How one advisor explains covered calls to clients

Proponent of covered calls focuses on utility and outcome without glossing over key technical details

How one advisor explains covered calls to clients

Each month at WP we offer a slate of articles and content pieces that go deep on a particular topic. This October, we're focusing on volatility offsets in ETFs.

Peter Kollias uses covered call ETFs in some allocation for almost every single client in his practice. The Senior Wealth Advisor and Portfolio Manager at Cresco Wealth Management of Wellington-Altus Private Wealth builds his client portfolios with allocations to equities, fixed income, cash, and alternatives. He puts covered call ETFs into that alternative sleeve because they turn market volatility into an asset class, where higher periods of volatility can be monetized through options premiums and provide cash flow for clients.

“They fulfill our need to manage risk, to manage volatility, and to optimize income for our clients within an asset allocation strategy,” Kollias says.

Clearly a proponent of these strategies, Kollias strives to ensure his clients fully understand what can be a relatively technical product that comes with inherent trade-offs. He outlined how he approaches client conversations about these ETFs, why he recommends them to clients, how he fields common questions, and how he arrives at a place where clients are fully buying in to what they’re getting. It’s a conversation that begins with the underlying investments rather than the specific options mechanisms.

“What endures in the long term is having the right strategies that invest in really good companies, companies that have good cash flow, companies have good management, companies that do a good job of reinvesting their cash flow for the long-term that are going to endure in moments of difficulty,” Kollias says. “From there we look at volatility as an asset class that we want to monetize.”

While Kollias and his team try to keep the high-level strategic goals of their clients’ asset allocation in mind, they can also go granular on covered calls. Kollias believes that informed clients will make the best decisions and he and his team will show those clients why they prefer certain covered call strategies over others. They’ll explain how a systematic write strategy can end up capping more upside than clients would want in any situation. They’ll explain the trade-offs inherent in all covered call strategies, where some upside is given up in favour of income. They’ll show how their preferred active covered call strategies are able to better minimize those upside trade-offs and take advantage of volatility’s relationship to options premiums.

While not all clients will walk into his office understanding the nature of options pricing, Kollias notes that there is a growing sense of concern and unease about the sheer amount of volatility on the market today. He can frame those concerns as a positive and talk about the exact nature of volatility and how it impacts markets. Starting from the place of client worry, he can take them to a place where they grasp why this strategy might make sense for them.

Just as he doesn’t ignore the technical details, Kollias doesn’t ignore the downsides.
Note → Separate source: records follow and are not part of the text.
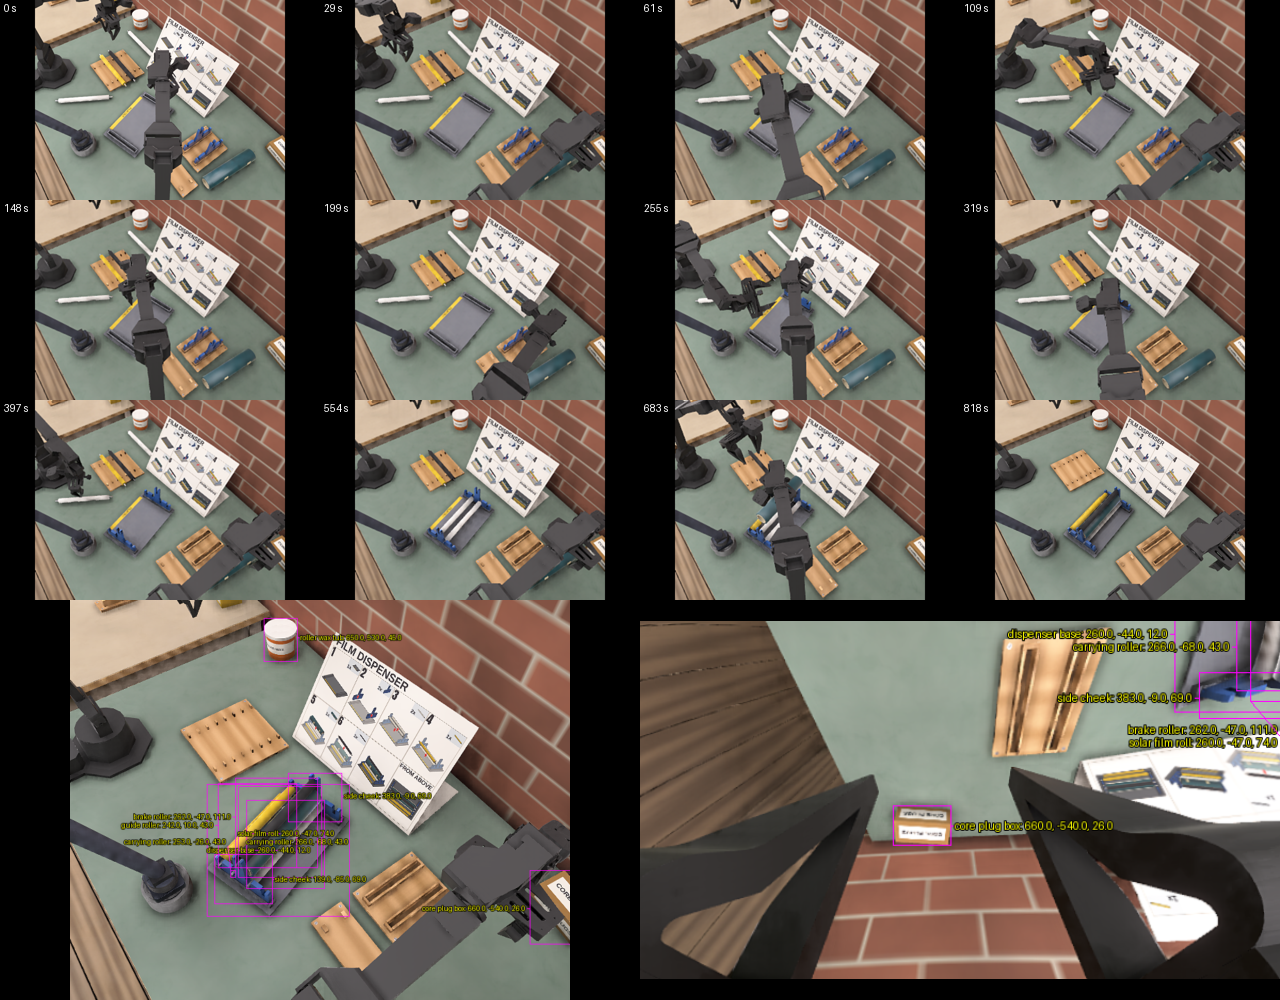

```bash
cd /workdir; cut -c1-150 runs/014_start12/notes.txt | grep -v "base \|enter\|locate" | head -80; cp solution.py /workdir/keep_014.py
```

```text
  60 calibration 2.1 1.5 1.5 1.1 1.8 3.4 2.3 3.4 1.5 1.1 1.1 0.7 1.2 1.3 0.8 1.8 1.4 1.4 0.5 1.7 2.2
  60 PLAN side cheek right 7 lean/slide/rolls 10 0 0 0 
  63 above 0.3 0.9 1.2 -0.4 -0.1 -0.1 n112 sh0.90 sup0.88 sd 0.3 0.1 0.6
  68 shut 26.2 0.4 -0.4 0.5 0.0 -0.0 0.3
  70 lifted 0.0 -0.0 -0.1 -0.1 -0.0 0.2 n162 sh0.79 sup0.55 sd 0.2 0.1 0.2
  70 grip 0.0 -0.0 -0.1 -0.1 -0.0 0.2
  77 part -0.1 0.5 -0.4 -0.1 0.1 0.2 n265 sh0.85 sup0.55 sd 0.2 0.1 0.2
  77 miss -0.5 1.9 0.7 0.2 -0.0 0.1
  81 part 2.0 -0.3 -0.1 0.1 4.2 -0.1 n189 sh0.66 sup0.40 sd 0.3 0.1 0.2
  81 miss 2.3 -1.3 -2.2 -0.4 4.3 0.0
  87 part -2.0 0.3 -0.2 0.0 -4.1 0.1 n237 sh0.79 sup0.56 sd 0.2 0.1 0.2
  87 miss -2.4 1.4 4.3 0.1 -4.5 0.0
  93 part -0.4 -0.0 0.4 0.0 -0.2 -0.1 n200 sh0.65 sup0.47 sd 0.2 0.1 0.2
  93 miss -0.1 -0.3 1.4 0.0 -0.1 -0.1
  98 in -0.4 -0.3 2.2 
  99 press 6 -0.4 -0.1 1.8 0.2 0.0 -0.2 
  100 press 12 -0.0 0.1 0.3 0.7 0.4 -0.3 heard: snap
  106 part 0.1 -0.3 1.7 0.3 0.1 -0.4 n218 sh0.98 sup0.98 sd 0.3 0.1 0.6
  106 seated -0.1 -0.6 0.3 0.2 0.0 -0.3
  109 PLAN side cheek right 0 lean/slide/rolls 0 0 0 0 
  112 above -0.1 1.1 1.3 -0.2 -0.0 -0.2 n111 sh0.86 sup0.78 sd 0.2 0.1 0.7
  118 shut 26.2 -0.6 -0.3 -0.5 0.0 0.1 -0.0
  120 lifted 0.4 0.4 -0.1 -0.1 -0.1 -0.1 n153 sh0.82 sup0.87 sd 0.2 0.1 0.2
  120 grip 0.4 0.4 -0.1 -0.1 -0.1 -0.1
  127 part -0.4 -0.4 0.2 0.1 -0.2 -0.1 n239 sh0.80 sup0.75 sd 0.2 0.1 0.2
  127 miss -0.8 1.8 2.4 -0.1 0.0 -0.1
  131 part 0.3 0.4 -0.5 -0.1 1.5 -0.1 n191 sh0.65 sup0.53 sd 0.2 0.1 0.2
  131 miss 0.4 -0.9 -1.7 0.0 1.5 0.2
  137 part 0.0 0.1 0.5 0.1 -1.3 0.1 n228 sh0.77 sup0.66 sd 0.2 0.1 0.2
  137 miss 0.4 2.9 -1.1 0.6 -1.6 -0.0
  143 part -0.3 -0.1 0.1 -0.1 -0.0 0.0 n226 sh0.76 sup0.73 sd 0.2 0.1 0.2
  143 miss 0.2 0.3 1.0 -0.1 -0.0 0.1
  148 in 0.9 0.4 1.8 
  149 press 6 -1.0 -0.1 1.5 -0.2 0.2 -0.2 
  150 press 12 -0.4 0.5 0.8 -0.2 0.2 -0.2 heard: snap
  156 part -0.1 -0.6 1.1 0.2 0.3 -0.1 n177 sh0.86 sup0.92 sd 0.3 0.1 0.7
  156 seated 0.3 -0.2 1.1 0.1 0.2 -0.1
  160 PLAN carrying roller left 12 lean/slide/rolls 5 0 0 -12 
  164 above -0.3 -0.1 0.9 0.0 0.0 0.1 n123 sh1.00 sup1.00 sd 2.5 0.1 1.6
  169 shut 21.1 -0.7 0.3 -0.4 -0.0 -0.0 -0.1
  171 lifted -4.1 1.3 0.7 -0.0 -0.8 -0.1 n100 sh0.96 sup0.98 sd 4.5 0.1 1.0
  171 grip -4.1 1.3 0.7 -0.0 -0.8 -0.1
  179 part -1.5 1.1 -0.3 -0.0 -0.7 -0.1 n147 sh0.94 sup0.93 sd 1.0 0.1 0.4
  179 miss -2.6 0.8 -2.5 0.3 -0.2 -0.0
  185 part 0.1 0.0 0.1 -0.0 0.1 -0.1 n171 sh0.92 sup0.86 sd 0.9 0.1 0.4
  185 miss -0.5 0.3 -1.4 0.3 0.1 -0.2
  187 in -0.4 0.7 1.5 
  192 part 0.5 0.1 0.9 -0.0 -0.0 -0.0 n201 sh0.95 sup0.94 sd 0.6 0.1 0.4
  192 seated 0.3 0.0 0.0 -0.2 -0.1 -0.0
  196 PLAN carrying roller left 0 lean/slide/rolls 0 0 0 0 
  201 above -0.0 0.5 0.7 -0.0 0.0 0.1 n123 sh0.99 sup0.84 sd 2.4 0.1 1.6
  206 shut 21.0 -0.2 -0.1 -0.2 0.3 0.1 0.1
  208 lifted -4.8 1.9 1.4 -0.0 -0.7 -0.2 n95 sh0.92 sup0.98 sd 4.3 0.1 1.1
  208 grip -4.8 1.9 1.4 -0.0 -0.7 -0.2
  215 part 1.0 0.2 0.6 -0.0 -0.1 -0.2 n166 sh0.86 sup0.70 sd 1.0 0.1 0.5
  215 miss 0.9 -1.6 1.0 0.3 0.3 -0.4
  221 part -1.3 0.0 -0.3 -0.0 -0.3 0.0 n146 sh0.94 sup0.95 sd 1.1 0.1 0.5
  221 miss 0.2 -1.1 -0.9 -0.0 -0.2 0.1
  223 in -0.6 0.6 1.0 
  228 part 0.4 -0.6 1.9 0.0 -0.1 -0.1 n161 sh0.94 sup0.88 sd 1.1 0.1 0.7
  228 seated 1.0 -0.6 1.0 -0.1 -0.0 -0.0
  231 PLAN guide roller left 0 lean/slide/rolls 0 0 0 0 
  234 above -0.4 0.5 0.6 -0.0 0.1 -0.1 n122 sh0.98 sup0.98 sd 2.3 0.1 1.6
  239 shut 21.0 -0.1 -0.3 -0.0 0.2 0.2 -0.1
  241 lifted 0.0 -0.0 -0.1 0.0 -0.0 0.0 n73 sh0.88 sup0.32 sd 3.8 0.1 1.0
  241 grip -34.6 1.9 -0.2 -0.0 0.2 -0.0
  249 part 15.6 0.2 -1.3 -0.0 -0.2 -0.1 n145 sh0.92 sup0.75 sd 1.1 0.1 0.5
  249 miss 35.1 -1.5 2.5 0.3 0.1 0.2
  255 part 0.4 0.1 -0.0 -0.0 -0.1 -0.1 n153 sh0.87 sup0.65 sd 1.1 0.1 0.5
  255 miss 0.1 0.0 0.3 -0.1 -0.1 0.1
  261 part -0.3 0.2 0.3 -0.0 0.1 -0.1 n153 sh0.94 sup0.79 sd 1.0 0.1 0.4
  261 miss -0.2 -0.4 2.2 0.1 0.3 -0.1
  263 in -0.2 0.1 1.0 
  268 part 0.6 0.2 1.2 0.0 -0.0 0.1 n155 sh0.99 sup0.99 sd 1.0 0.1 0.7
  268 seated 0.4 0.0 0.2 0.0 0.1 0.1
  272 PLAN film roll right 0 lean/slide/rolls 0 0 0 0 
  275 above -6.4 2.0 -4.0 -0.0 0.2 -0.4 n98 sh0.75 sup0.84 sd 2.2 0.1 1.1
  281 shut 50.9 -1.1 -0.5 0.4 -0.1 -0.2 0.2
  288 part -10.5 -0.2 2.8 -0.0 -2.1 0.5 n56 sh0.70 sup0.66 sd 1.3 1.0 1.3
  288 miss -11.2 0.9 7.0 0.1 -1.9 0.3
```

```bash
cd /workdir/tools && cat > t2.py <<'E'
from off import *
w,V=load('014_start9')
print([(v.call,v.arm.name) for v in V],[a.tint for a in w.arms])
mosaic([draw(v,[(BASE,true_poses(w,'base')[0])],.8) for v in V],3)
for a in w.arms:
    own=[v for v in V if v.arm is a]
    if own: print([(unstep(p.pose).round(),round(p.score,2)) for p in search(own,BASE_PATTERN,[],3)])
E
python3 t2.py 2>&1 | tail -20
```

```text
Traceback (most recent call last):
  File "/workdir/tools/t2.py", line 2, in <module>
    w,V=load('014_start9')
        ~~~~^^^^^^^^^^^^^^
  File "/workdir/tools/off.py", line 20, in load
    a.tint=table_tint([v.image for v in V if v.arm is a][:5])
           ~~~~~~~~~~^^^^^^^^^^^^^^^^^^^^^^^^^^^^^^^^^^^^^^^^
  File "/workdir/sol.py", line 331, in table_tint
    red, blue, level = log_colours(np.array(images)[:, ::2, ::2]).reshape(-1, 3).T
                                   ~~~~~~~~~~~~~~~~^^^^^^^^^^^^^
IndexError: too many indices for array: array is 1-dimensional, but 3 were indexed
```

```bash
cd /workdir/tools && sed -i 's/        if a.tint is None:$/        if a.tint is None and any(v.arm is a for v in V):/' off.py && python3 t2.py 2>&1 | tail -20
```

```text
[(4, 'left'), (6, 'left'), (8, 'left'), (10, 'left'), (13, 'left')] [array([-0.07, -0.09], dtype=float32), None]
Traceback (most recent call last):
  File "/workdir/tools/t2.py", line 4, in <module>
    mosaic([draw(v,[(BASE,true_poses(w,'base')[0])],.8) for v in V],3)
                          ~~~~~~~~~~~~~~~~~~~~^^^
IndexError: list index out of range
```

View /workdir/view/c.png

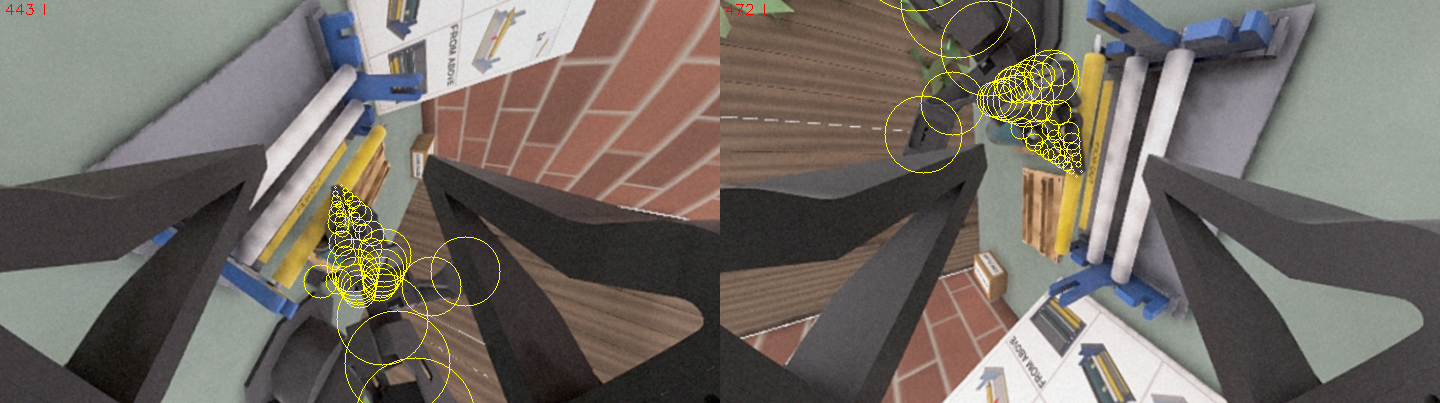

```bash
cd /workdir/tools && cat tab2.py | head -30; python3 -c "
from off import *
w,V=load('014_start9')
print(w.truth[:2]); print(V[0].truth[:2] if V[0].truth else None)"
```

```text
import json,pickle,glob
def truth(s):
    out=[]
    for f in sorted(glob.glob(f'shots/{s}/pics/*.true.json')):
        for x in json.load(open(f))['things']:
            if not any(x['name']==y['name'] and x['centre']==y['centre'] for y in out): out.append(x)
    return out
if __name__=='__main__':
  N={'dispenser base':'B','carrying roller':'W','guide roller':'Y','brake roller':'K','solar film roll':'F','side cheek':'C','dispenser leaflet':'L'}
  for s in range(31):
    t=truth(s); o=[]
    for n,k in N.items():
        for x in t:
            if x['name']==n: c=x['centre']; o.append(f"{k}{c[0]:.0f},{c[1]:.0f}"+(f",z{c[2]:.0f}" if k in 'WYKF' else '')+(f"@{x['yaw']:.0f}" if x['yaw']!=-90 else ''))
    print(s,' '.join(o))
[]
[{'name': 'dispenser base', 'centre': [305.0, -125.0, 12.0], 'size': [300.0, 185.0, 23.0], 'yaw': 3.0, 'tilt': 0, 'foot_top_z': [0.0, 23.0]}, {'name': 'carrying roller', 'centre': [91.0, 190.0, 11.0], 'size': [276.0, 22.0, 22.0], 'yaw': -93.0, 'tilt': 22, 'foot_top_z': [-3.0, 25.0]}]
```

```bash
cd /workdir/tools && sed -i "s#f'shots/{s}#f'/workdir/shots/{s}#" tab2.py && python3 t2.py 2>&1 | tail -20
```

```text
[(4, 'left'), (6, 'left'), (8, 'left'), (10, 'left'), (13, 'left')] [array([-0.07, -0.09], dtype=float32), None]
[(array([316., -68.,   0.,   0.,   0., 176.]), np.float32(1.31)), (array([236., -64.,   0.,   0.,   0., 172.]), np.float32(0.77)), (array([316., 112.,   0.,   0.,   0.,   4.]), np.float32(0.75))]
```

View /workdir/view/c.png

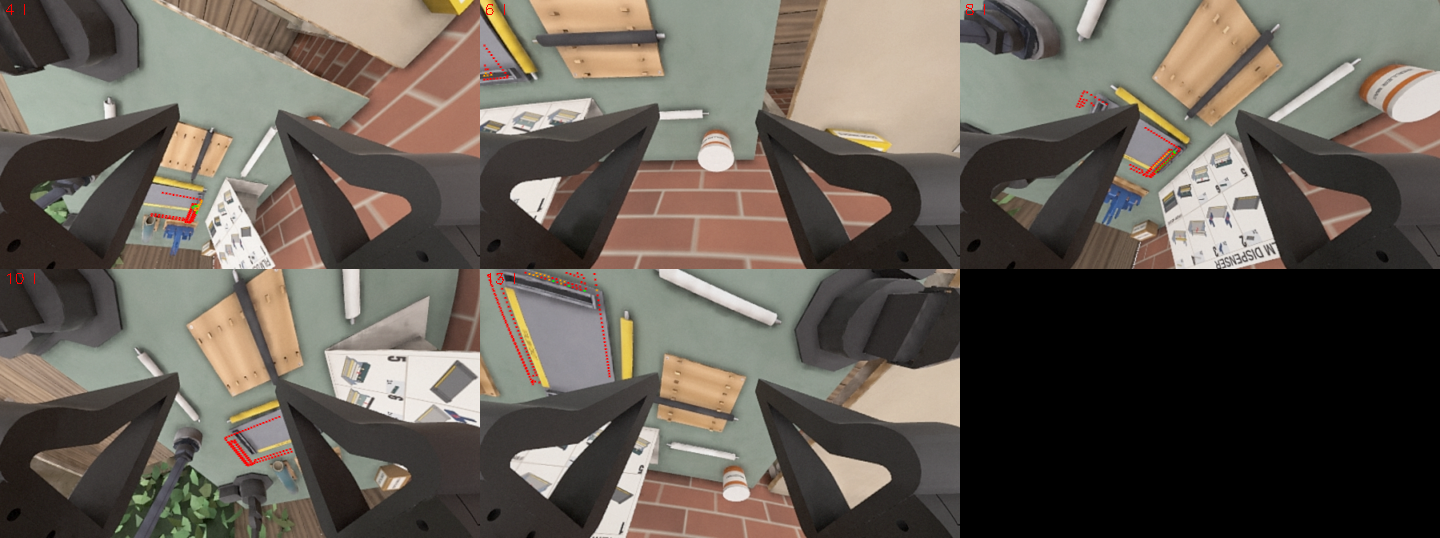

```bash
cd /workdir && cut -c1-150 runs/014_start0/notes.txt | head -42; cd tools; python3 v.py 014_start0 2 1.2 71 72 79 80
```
He acknowledges the fact that options ETFs cap some upside. However, he is specific with how much upside is capped and puts that trade off in the context of the overall returns profile, which includes cash flow taxed as capital gains. The mixture of tax efficiency, cash flow, and volatility relationships, he says, are normally enough to gain client buy-in.

Any advisor will tell you, though, that one conversation might not always be enough to ensure the client is fully educated on a strategy. Kollias uses the old mantra that repetition is the mother of study in his approach, he will reiterate the reason why his clients are using these strategies at every opportunity. In periods when they may question the utility of the strategy down the road, he can use those repeated earlier conversations as a touchstone to reset client expectations and remind them of their goal with these ETFs.

Kollias is also clear with his clients about how he’s arrived at the specific products he’s recommending. The covered call ETF market is only getting more crowded in Canada, and showing why he chose one product over another is both a regulatory and a moral responsibility for Kollias. He and his team will assess providers based on management expertise, fundamental investment approach, and options strategies. They will ask about the timing of call writes, management of overseas options markets, and tax efficiency. They will look for NAV ‘grinds’ to weed out poor products and showcase all of their diligence to clients. As other advisors explore these products and consider recommending them to their clients, Kollias believes they need to begin with that robust due diligence.

“I wouldn't make a recommendation until you fully understand the strategy and the product,” Kollias says. “The other piece is to ensure that the strategy fits your overall portfolio as it relates to the plan for your clients. Don't put it in there just because the yield looks good.”